Sensory test results of hangover inhibition health drinks Example Test item One 2 3 4-3 5-3 6-3 7-2 8-2 9-3 color 4.0 3.9 3.8 5.0 5.0 5.0 4.5 4.2 4.0 flavor 3.5 3.7 3.4 4.2 4.0 4.0 3.5 4.1 3.6 Hangover inhibition effect 4.5 4.7 4.8 4.0

* Sensory test number: 5

* Test method: 5 point scale method

3: normal (as usual), 4: good (better than usual), 5: very good (much better than usual), 1: very disliked (much worse than usual);

As can be seen from the above description, the hangover inhibiting composition of the present invention inhibits the activity of the alcohol dehydrogenase from the active ingredient derived from the natural product contained in the composition, It is possible to inhibit the production of aldehyde and to reduce the cytotoxicity due to the gastrointestinal or hepatic protection effect and the drinking and to stop the hangover by taking the hangover inhibiting composition of the present invention or by mixing it with alcohol after drinking, It is a useful invention.

Claims (4)

A hangover inhibiting composition comprising at least one member selected from the group consisting of puerarin, mulberroside A, resveratrol, rhaponticin, desoxyrhaponticin, rutin and quercetin as active ingredients for inhibiting the activity of an alcohol dehydrogenase.
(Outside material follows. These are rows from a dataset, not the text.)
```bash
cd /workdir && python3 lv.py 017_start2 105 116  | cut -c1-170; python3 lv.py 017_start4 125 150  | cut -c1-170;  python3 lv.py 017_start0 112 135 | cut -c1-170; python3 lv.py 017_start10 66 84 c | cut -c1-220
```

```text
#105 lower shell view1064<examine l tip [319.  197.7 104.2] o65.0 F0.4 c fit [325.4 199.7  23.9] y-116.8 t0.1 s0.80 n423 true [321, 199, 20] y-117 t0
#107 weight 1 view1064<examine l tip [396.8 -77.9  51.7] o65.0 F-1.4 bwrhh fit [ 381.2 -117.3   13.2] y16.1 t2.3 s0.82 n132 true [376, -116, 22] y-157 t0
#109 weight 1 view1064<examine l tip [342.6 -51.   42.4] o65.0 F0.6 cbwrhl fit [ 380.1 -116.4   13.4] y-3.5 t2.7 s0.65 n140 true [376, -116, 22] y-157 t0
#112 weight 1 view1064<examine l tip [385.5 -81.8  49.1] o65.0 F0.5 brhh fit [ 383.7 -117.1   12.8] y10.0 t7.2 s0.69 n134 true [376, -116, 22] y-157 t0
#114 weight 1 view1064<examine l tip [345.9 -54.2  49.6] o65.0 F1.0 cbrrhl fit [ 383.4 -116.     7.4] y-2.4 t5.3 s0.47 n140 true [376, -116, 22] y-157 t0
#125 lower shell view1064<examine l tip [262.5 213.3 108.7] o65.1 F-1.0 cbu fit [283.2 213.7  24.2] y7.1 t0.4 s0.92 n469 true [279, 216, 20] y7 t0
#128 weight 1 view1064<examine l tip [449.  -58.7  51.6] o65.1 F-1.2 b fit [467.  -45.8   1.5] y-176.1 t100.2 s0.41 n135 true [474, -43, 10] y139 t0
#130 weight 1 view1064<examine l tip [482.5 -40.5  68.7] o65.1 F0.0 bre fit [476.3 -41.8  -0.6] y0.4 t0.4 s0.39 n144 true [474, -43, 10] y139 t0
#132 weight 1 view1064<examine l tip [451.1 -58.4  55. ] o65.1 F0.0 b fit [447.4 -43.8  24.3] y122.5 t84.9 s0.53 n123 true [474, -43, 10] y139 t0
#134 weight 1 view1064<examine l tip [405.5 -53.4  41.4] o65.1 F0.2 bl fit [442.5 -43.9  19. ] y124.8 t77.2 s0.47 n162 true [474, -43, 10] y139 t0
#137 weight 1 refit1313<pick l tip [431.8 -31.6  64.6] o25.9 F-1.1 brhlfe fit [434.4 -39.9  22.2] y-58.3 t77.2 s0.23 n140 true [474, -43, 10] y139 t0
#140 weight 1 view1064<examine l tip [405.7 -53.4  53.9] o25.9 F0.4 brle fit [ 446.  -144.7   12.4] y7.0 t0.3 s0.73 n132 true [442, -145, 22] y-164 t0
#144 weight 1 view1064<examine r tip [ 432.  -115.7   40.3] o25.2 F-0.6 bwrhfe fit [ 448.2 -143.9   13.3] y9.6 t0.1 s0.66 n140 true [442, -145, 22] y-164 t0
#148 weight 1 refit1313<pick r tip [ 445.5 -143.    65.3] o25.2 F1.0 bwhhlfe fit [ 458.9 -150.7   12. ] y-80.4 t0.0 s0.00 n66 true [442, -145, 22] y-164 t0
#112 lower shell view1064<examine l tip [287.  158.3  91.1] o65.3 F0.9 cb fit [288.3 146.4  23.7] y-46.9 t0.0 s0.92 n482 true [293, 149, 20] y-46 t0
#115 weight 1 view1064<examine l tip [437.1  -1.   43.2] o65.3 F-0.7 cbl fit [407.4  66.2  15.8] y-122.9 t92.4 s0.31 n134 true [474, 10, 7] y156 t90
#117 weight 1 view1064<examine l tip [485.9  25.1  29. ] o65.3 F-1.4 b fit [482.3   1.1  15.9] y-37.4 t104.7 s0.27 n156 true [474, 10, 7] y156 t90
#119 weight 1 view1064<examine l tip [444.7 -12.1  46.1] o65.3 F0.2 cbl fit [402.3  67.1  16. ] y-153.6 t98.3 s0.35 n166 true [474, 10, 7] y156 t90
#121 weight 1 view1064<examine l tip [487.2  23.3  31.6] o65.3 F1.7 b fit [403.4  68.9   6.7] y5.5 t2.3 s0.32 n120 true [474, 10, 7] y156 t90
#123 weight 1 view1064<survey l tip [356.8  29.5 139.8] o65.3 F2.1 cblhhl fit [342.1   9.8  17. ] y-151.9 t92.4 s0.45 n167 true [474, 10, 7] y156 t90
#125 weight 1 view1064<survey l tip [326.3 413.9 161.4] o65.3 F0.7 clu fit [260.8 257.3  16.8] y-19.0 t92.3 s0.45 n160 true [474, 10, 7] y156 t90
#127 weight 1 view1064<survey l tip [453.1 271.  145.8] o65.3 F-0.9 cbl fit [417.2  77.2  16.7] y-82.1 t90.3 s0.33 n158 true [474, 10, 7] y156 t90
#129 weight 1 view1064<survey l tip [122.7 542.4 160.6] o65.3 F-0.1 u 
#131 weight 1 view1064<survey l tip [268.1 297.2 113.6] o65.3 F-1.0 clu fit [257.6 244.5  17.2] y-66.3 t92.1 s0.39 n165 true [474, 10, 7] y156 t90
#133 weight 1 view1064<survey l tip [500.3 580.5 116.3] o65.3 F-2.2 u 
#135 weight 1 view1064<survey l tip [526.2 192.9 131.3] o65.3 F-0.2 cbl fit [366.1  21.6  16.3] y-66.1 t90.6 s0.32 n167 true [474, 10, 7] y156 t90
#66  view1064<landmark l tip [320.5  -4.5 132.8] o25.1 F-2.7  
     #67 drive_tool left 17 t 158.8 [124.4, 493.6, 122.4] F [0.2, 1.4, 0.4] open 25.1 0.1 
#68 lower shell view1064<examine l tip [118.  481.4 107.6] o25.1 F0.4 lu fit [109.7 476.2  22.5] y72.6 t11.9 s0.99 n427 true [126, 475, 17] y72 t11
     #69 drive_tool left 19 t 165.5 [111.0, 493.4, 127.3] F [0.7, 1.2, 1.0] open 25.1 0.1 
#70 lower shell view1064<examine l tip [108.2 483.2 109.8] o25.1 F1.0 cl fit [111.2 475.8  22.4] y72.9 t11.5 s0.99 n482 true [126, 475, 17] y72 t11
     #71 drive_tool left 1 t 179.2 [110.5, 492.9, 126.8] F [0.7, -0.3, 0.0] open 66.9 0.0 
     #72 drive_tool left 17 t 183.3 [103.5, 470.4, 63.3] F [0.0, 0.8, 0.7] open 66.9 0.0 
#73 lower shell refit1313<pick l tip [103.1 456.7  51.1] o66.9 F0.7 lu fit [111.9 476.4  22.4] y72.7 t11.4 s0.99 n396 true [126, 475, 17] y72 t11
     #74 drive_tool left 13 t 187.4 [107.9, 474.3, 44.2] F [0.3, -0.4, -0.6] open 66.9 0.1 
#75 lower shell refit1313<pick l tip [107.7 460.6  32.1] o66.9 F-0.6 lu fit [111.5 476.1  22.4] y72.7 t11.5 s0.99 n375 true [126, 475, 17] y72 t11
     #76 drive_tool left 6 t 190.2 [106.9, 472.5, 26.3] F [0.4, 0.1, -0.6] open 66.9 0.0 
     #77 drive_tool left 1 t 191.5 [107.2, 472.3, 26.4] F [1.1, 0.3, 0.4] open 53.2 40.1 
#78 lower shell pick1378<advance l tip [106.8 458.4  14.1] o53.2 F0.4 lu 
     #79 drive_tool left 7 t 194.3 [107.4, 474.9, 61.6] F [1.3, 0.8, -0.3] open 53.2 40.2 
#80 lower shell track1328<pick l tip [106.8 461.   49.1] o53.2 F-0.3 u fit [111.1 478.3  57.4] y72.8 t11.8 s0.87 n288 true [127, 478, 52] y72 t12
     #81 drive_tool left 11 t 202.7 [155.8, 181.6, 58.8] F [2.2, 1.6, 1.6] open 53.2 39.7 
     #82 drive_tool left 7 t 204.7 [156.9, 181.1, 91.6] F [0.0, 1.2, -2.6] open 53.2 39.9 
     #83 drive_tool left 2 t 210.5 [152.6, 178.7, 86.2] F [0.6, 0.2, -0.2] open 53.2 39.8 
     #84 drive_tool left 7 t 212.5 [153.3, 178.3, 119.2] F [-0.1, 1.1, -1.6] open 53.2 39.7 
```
The hangover inhibiting composition according to claim 1, wherein the hangover inhibiting composition contains puerarin having an isoflavonoid structure inhibiting the activity of an alcohol dehydrogenase as an effective active ingredient in an amount of 0.001 to 2%. The hangover inhibiting composition according to claim 1, wherein the hangover inhibiting composition comprises at least one selected from among mulberoside A, resveratrol, rhaponticin and desoxyrhaponticin having a stilbene structure inhibiting the activity of an alcohol dehydrogenase as an active ingredient . The hangover inhibiting composition according to claim 1, wherein the hangover inhibiting composition contains at least one selected from rutin and quercetin having a flavonoid structure inhibiting the activity of an alcohol dehydrogenase as an active active ingredient in an amount of 0.002 to 2%.